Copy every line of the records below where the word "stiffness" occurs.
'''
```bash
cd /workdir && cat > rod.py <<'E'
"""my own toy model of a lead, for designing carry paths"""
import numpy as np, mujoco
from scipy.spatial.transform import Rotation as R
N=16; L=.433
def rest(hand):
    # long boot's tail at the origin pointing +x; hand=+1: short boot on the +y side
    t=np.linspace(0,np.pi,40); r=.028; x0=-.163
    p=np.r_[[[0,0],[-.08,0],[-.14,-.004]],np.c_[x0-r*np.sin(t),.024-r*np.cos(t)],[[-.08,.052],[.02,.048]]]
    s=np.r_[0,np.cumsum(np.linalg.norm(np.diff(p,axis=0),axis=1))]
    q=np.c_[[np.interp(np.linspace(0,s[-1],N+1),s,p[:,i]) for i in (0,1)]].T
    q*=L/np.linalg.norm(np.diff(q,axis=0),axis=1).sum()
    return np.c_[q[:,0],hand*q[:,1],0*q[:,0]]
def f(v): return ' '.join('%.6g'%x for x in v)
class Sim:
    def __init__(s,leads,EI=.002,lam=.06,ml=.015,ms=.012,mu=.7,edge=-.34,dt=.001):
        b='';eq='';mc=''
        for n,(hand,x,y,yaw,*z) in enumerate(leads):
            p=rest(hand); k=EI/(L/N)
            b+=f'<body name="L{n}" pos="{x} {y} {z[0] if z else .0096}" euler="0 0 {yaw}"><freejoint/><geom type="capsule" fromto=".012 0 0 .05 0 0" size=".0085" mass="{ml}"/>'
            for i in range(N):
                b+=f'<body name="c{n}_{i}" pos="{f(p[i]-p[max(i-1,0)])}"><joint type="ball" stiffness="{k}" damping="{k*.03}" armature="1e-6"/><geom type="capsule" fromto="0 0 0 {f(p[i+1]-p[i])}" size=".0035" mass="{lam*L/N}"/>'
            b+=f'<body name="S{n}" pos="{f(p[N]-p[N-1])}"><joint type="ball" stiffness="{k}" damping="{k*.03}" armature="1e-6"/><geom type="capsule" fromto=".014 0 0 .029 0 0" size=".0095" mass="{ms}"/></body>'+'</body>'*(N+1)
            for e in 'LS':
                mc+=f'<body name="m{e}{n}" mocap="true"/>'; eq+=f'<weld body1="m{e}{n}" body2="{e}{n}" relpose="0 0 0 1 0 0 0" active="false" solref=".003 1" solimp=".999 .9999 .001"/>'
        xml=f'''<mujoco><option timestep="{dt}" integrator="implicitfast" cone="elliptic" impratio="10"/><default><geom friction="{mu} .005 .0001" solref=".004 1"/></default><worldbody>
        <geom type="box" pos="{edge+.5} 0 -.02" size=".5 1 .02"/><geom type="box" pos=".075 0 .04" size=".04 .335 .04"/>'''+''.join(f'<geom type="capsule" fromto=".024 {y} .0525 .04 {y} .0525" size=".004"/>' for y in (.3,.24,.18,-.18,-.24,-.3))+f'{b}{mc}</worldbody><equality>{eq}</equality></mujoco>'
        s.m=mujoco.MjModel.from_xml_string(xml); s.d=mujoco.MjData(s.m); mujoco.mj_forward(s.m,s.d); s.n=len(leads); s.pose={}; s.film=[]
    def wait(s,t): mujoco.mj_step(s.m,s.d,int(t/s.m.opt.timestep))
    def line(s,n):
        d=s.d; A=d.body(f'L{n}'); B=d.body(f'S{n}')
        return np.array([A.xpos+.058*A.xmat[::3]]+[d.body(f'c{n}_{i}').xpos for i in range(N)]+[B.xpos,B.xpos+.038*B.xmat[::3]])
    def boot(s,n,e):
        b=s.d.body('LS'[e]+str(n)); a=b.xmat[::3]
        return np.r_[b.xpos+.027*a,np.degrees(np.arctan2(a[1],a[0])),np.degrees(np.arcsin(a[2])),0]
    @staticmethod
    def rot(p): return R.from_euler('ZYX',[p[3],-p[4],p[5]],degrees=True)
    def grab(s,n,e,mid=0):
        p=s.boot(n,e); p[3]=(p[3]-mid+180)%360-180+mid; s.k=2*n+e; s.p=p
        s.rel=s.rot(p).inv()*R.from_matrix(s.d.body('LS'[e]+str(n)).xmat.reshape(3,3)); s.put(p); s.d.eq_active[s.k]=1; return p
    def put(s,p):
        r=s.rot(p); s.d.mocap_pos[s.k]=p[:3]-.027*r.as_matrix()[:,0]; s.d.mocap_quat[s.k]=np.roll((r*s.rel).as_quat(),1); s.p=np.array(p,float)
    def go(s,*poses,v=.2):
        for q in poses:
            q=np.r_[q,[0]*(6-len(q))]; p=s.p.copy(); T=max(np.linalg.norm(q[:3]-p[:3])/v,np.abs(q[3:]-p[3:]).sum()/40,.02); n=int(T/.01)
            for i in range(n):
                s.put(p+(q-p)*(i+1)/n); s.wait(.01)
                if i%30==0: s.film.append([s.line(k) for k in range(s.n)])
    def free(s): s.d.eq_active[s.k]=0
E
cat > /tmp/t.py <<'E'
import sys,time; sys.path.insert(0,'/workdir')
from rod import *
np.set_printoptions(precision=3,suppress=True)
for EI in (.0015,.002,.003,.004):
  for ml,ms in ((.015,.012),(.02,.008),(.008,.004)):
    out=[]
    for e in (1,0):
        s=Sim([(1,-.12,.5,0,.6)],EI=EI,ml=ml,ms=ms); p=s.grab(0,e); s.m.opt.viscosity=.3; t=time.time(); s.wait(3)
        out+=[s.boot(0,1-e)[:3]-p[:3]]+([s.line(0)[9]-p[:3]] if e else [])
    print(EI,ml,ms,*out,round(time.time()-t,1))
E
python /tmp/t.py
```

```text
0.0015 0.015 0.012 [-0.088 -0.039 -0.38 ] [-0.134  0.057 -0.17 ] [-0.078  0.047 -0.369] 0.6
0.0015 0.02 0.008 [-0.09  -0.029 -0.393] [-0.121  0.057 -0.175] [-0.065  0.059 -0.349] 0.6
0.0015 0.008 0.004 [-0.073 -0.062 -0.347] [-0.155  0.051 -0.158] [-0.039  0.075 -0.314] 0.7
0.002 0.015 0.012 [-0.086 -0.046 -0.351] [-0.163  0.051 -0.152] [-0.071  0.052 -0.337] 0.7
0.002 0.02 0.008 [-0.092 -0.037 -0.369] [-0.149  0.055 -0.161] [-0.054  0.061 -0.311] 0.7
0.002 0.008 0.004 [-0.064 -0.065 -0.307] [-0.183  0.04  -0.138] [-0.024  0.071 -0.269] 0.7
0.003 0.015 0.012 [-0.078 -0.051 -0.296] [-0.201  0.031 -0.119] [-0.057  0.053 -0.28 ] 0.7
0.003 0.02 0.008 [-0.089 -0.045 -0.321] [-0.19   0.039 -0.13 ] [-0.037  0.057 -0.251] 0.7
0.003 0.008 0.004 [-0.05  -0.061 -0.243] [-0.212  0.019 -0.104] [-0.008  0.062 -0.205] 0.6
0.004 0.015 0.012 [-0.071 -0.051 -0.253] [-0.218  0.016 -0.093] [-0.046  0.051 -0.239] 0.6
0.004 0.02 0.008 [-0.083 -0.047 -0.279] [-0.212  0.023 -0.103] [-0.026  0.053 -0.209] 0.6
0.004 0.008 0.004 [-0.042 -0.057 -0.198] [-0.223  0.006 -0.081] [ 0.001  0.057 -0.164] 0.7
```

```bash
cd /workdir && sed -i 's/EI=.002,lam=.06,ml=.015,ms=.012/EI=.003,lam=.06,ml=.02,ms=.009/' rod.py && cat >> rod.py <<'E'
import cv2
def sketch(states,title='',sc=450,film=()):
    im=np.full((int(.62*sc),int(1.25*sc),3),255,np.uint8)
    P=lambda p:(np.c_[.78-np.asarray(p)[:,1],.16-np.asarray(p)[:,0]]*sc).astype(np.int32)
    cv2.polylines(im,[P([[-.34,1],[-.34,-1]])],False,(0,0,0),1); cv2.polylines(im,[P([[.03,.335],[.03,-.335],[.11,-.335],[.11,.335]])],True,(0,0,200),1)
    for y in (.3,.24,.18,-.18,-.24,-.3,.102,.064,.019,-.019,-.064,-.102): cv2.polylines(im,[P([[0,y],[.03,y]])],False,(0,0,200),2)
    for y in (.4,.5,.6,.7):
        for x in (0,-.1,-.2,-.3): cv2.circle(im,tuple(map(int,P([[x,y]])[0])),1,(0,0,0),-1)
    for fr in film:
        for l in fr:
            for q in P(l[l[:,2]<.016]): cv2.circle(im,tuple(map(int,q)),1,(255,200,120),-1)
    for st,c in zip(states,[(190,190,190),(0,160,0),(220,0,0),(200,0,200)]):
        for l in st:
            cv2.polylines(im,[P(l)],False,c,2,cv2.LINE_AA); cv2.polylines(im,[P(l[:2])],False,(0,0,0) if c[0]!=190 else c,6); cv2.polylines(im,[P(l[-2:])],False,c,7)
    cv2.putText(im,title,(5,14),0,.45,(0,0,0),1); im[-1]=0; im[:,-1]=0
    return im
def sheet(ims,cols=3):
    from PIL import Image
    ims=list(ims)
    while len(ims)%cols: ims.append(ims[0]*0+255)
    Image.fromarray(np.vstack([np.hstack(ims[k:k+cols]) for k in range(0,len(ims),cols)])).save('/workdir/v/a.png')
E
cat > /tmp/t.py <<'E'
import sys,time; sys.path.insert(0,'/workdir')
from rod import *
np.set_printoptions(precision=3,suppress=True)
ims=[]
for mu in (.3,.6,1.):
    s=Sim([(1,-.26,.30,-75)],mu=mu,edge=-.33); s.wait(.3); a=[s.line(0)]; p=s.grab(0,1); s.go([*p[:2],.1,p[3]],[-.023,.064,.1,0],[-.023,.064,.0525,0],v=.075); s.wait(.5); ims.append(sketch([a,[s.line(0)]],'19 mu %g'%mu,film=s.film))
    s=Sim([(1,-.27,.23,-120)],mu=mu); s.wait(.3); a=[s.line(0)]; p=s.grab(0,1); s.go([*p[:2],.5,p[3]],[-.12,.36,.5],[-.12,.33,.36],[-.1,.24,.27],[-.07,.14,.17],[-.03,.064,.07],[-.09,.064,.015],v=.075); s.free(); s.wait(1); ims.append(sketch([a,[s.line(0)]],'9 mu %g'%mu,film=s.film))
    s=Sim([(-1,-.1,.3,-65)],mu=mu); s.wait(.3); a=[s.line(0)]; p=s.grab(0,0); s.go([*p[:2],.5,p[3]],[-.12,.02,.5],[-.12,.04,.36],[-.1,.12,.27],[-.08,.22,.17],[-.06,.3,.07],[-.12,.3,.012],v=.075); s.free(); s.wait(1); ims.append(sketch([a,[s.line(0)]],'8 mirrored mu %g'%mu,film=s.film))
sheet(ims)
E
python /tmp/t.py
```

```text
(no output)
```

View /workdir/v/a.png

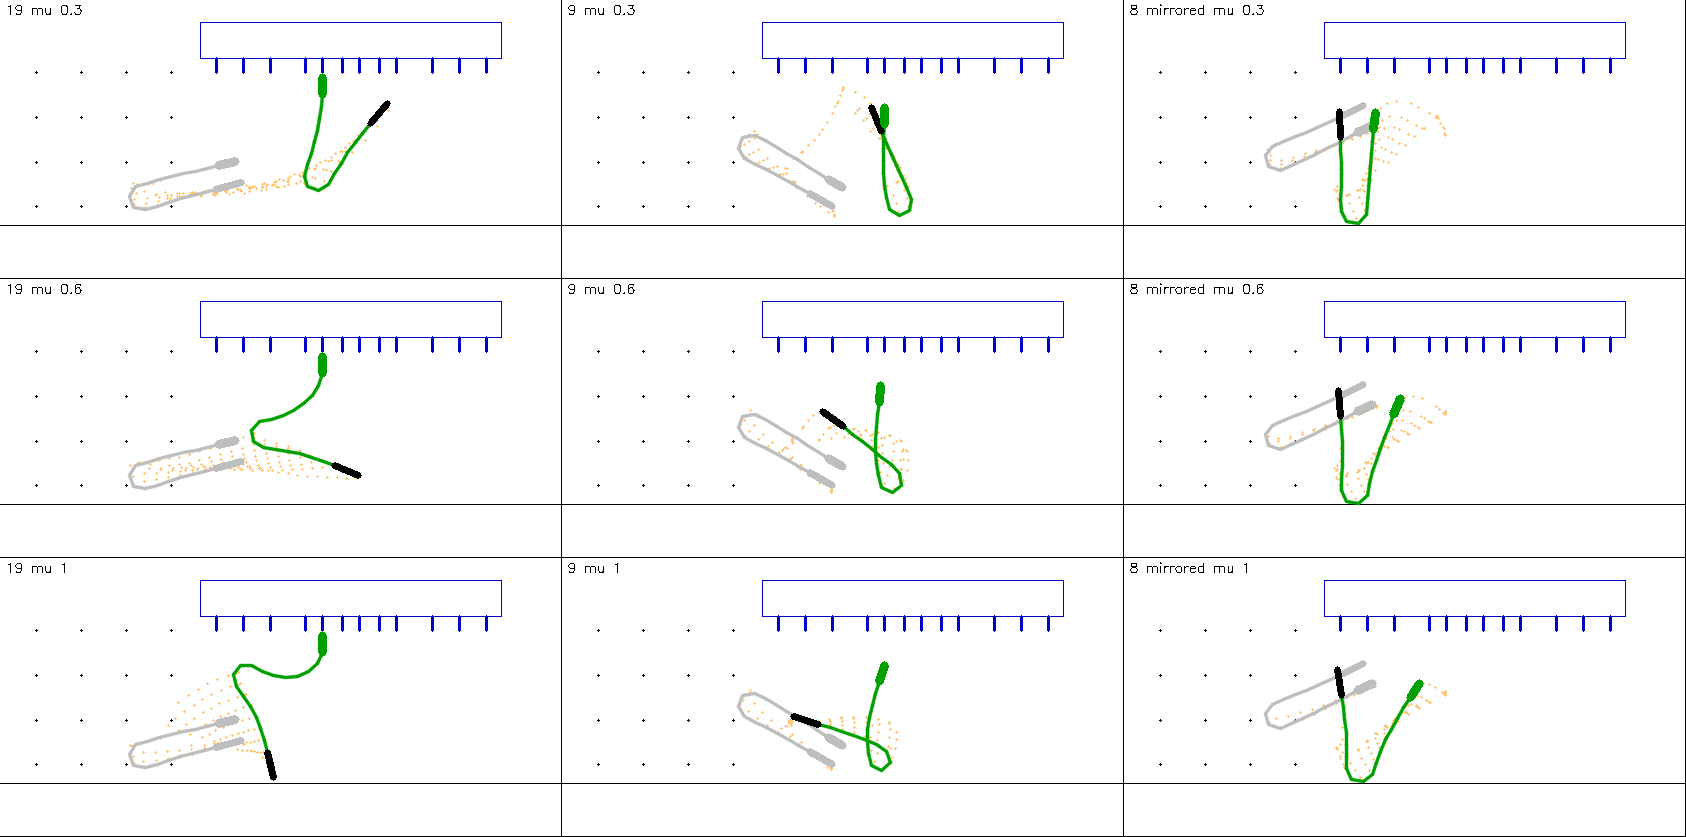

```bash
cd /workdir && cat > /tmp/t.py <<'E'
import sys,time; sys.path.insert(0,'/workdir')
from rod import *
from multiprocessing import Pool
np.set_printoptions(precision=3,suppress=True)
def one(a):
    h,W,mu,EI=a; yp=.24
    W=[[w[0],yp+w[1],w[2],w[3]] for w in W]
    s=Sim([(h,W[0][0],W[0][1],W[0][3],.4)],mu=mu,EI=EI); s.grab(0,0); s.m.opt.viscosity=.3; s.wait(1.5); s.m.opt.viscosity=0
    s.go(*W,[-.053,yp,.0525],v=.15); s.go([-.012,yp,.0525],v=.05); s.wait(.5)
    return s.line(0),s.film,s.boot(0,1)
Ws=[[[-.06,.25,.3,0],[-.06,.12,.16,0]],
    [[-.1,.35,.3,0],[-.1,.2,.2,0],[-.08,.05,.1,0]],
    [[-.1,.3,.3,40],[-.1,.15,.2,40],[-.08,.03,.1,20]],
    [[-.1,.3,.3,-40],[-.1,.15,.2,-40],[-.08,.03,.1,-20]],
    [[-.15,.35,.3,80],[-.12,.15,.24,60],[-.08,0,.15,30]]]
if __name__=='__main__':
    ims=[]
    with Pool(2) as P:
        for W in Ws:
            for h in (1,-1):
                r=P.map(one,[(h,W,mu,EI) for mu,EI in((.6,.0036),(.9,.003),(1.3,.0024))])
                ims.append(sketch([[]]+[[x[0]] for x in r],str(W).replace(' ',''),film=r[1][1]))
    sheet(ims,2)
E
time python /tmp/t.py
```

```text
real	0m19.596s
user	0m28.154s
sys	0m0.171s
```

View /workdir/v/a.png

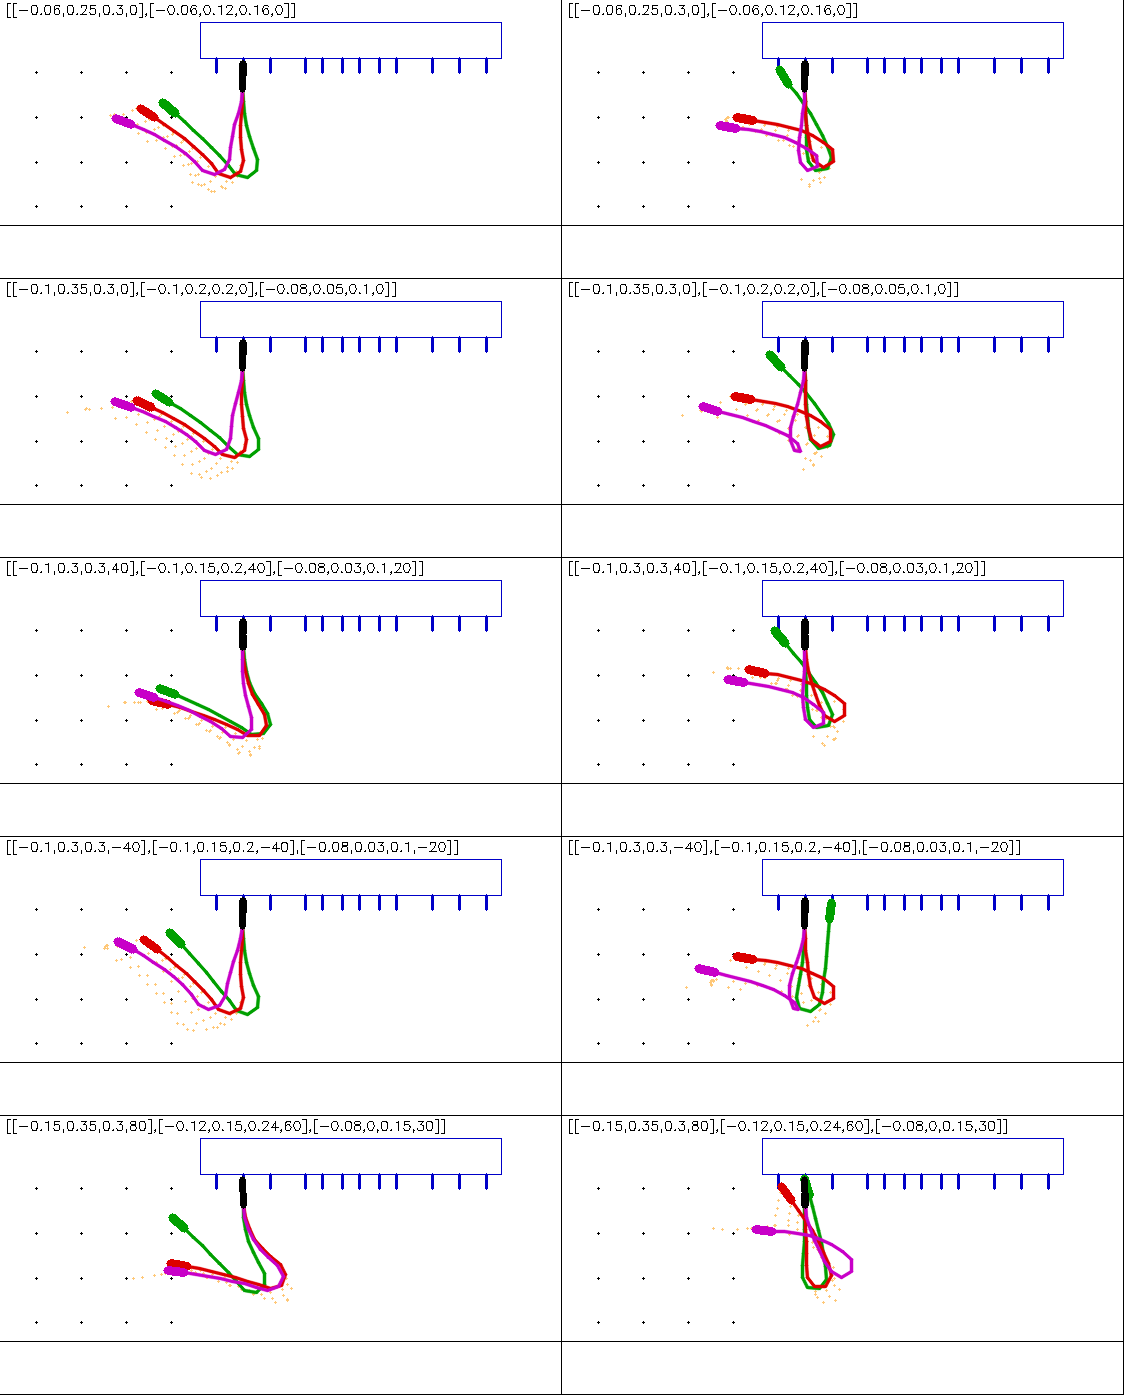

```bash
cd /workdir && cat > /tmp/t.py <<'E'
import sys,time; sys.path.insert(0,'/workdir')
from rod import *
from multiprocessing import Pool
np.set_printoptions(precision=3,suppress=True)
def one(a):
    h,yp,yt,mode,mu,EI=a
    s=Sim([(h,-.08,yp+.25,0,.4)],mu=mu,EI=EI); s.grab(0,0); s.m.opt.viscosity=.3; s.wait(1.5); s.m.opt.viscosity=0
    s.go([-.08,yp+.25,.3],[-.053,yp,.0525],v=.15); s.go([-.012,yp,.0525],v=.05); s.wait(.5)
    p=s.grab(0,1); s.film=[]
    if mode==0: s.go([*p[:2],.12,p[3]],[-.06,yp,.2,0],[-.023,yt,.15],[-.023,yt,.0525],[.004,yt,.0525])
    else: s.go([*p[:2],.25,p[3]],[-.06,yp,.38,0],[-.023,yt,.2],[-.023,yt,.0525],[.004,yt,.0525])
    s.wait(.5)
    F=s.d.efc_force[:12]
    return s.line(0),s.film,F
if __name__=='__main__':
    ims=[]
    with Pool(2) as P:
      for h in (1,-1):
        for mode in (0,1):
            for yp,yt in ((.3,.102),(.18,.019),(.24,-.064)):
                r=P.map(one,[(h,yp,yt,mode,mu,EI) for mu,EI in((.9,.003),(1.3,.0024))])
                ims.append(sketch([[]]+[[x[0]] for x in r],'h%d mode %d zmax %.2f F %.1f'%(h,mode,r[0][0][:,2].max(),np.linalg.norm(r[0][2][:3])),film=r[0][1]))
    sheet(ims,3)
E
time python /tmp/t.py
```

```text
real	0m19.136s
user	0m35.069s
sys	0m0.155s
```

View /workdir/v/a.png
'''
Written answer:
                b+=f'<body name="c{n}_{i}" pos="{f(p[i]-p[max(i-1,0)])}"><joint type="ball" stiffness="{k}" damping="{k*.03}" armature="1e-6"/><geom type="capsule" fromto="0 0 0 {f(p[i+1]-p[i])}" size=".0035" mass="{lam*L/N}"/>'
            b+=f'<body name="S{n}" pos="{f(p[N]-p[N-1])}"><joint type="ball" stiffness="{k}" damping="{k*.03}" armature="1e-6"/><geom type="capsule" fromto=".014 0 0 .029 0 0" size=".0095" mass="{ms}"/></body>'+'</body>'*(N+1)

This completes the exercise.